Requiem pour aujourd’hui

En janvier 1963, Benjamin Britten enregistrait au Kingsway Hall, chœurs au balcon, sous le regard bienveillant mais implacable de John Culshaw, ce War Requiem qui signait l’entrée du compositeur de Peter Grimes dans l’ultime période de son univers créatif. Œuvre au noir, laïque et spirituelle, profane et sacrée, alternant poèmes et liturgie, qui paraît, soixante ans après sa création, écrite pour notre temps troublé.

Decca considéra toujours cet enregistrement comme l’une des plus pures (et sombres) gemmes de son catalogue. Une première édition en CD (1985) sera suivie de deux autres, un remastering 24 Bit/96 kHz hélas marié au procédé Cedar, puis en 2013, pour le centenaire Britten, une nouvelle proposition, cette fois débarrassée du Cedar et magnifiée par le support du Blu-Ray. On croyait la messe dite, d’autant que depuis le premier remastering s’étaient ajoutées les sessions de répétitions pieusement conservées par John Culshaw.

Mais non, nouvelle édition somptueuse, deux SACD enclos dans un grand coffret format microsillon avec une passionnante plaquette gorgée d’essais, de photographies des sessions, de témoignages, et reprenant le livret de l’édition originale qui accompagnait les long playing, tous les textes avec en marge les annotations et le fil conducteur rédigés par le directeur artistique.

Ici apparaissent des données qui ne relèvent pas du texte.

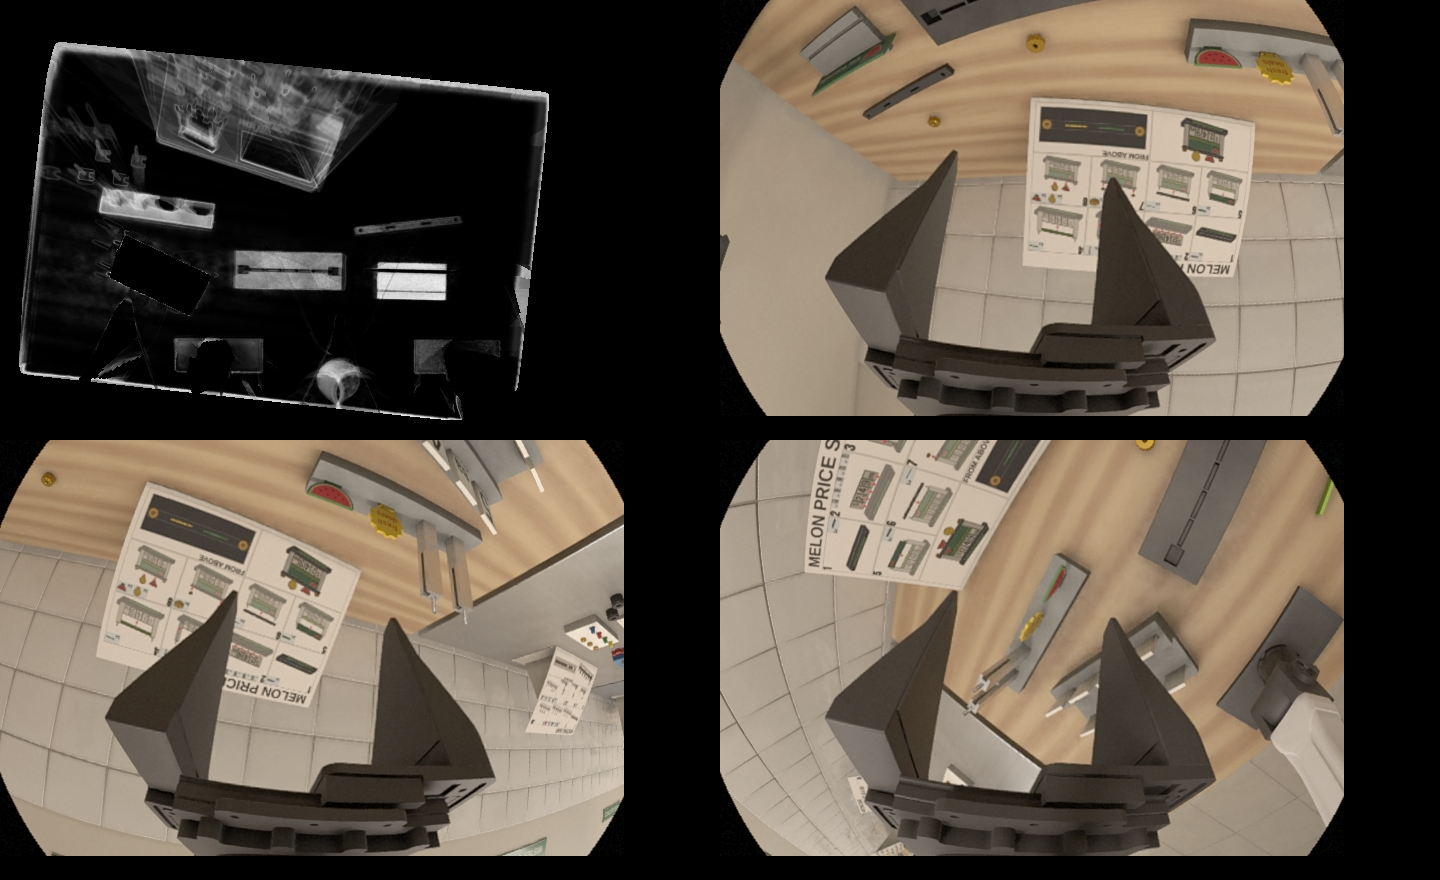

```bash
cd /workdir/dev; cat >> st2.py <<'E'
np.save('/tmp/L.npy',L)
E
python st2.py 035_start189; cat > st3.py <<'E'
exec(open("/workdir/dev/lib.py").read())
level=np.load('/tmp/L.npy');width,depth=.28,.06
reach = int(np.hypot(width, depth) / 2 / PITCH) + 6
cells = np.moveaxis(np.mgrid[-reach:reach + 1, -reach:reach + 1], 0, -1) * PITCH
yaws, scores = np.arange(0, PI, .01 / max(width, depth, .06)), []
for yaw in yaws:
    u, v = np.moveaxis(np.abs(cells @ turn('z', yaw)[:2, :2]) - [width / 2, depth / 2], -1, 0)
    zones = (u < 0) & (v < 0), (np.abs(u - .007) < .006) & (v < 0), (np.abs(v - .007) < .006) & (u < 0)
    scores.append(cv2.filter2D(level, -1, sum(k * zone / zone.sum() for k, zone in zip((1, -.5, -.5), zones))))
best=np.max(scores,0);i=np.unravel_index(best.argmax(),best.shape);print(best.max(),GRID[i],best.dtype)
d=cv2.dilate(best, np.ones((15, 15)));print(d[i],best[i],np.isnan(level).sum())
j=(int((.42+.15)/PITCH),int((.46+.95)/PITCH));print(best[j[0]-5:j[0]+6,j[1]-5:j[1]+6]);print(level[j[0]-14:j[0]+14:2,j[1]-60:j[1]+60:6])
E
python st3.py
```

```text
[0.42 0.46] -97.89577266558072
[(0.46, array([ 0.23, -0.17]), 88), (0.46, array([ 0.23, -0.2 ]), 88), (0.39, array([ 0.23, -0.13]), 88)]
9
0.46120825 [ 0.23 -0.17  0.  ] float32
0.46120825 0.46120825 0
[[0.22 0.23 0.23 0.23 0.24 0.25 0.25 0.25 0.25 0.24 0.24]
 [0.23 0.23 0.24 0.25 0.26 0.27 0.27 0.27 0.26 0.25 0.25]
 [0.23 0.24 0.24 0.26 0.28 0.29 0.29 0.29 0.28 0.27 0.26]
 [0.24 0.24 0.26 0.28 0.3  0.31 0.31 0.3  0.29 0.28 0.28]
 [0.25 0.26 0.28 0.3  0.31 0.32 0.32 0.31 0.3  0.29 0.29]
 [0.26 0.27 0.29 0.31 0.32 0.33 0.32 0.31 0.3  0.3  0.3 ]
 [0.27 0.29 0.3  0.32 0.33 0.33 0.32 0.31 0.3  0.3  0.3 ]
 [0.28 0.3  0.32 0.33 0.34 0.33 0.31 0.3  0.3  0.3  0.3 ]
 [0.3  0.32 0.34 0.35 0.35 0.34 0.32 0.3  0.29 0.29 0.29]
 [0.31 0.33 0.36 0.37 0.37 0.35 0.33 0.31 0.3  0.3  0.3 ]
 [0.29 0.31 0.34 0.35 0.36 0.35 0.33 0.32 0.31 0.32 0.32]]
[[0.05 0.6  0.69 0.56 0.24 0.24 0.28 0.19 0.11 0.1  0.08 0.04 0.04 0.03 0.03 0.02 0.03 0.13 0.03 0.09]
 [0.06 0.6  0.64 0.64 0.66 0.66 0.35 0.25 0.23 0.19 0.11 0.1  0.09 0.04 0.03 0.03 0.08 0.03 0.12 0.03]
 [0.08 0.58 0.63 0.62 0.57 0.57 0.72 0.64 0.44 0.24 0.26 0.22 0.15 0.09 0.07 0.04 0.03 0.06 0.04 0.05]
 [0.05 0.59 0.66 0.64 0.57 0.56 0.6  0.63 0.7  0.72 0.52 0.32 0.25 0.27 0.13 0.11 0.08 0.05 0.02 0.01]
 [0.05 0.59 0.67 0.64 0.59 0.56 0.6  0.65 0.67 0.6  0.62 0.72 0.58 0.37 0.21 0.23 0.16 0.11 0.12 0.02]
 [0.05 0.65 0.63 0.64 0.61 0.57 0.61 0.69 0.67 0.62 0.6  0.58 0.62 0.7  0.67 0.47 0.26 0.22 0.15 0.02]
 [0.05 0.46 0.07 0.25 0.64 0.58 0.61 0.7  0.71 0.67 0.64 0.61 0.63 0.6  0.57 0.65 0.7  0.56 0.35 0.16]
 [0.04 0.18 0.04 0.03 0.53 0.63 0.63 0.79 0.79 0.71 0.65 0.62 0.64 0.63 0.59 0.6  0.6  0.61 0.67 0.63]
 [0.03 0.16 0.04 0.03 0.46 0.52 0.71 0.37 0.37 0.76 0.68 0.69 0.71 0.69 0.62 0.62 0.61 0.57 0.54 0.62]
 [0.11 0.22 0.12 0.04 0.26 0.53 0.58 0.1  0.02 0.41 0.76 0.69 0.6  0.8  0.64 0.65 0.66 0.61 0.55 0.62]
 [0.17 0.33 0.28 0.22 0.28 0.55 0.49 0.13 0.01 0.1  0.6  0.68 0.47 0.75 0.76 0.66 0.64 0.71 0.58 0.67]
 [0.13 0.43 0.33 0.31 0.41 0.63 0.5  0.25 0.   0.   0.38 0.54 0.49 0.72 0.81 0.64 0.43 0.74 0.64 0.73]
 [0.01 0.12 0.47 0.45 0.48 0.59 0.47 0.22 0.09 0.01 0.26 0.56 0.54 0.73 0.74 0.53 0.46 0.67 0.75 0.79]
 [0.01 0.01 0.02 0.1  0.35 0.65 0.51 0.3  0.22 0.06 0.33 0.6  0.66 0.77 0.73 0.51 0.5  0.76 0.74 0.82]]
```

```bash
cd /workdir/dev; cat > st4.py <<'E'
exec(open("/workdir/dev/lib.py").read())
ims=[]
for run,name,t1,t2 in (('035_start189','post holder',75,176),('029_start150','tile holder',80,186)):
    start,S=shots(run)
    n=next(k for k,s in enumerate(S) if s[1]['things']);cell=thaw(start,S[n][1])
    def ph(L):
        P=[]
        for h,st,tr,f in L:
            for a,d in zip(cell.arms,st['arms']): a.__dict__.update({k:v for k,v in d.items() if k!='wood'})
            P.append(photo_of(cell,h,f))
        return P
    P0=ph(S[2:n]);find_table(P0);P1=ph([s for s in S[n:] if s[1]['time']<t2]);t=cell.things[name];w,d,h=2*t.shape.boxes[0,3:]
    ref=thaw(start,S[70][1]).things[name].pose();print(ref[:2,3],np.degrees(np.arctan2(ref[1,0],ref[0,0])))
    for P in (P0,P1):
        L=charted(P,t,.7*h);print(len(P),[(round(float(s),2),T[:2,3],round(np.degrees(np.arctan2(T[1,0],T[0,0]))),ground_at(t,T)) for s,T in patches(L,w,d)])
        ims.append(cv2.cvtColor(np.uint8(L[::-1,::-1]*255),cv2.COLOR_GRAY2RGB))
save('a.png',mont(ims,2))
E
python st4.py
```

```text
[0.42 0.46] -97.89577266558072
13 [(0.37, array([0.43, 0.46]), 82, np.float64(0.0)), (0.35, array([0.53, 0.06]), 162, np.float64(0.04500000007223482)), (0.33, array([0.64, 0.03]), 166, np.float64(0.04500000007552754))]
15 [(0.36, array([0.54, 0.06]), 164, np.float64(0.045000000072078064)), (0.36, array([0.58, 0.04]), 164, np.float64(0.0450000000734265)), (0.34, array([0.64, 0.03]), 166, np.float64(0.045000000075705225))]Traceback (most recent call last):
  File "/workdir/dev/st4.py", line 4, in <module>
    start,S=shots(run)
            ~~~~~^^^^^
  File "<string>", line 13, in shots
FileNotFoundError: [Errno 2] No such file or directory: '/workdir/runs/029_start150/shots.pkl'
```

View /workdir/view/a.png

Surtout, l’équipe de Decca a remis le son sur le métier au British Groove Studio, échantillonnage à 192 kHz et report sur SACD. Le gain est considérable (écoutez seulement le Sanctus, un des moments les plus saisissants de tout l’œuvre de Britten), la spatialisation dans le Kingsway Hall voulue par John Culshaw résonne enfin dans toute sa plénitude, l’intimité des sections avec le Melos Ensemble retrouve sa poésie, la vérité des timbres des solistes, Galina Vichnevskaya rugissante, Peter Pears, tour à tour fantomatique, élégiaque ou ardent, Dietrich Fischer-Dieskau transcendant son art diseur, tout cela est soudain si présent que j’ai le sentiment de redécouvrir cette gravure justement célébrée.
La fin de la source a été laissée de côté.